Changes in plant community diversity and management effects in semi-natural meadows in southern Sweden

University dissertation from Plant Ecology and Systematics

Abstract: The objectives of this thesis were to: 1) survey the vegetation in semi-natural meadows in south-central Sweden, 2) discern meadow vegetation changes in eight semi-permanent plots between studies performed in the 1960s and in 1990, 3) experimentally investigate the effects of variations in management intensity in one dry and one mesic meadow, 4) experimentally investigate the effects of different management practices or absence of management on species dynamics in meadow vegetation. 1. In the survey of meadows nine plant communities were recognised, ranging from wet to dry. The most obvious difference between investigated years was the decrease in plant community diversity. Thus two wet-moist plant communities found in the earlier study were missing in 1990, and one had more or less disappeared. 2. The comparison of semi-permanent plots studied in the 1960s and again in 1990 revealed changes in the vegetation within the plant communities.
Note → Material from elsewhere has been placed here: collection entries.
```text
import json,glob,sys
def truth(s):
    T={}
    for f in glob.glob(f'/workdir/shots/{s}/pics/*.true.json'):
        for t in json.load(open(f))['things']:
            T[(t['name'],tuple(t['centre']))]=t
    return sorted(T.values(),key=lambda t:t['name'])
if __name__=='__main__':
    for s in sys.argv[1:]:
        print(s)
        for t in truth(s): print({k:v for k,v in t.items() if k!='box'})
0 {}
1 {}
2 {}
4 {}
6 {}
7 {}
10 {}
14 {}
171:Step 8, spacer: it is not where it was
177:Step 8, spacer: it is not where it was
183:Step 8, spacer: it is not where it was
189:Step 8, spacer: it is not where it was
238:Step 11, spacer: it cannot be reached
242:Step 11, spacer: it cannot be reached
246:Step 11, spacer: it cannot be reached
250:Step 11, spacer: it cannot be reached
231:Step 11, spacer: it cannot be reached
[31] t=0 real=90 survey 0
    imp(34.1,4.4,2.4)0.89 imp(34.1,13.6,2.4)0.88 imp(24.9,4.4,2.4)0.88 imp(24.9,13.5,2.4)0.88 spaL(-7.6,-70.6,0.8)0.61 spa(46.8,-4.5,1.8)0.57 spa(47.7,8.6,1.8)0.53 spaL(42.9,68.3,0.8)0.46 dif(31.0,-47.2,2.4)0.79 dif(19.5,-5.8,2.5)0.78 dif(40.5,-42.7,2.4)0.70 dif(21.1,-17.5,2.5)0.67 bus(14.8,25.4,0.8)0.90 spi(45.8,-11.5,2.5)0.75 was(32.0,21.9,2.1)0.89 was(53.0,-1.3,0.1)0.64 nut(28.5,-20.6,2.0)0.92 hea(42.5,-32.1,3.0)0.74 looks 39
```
These were, e.g. increased cover of vascular plants, increased cover and number of graminoids, and increased cover of species with primary habitats others than grassland as well as decreased cover of species supposed to be favoured by mowing. Furthermore, considerable species dynamics were found. 3. Dry meadow vegetation was more prone to changes than mesic meadow vegetation, both in plots where the present management was simulated, as well as in totally unmanaged plots. Both raking and grazing had positive effects on species abundance in the mesic meadow. In the dry meadow raking had both positive and negative effects on species abundance, whereas grazing had almost only negative effects. When management was abandoned species richness declined, more so in the mesic meadow were several species disappeared already after one year of abandonment. 4. The mesic meadow was highly dynamic at the smallest scale studied (0.01 m2), e.g. the vegetation turnover index was twice as high at the 0.01-m2 scale as at the larger scales. Species dynamics increased if management was intensified, as well as when it was abandoned. However, in the most intensively managed plots, the increased species dynamics was due to the appearance of species, whereas in unmanaged plots it was due to the disappearance of species.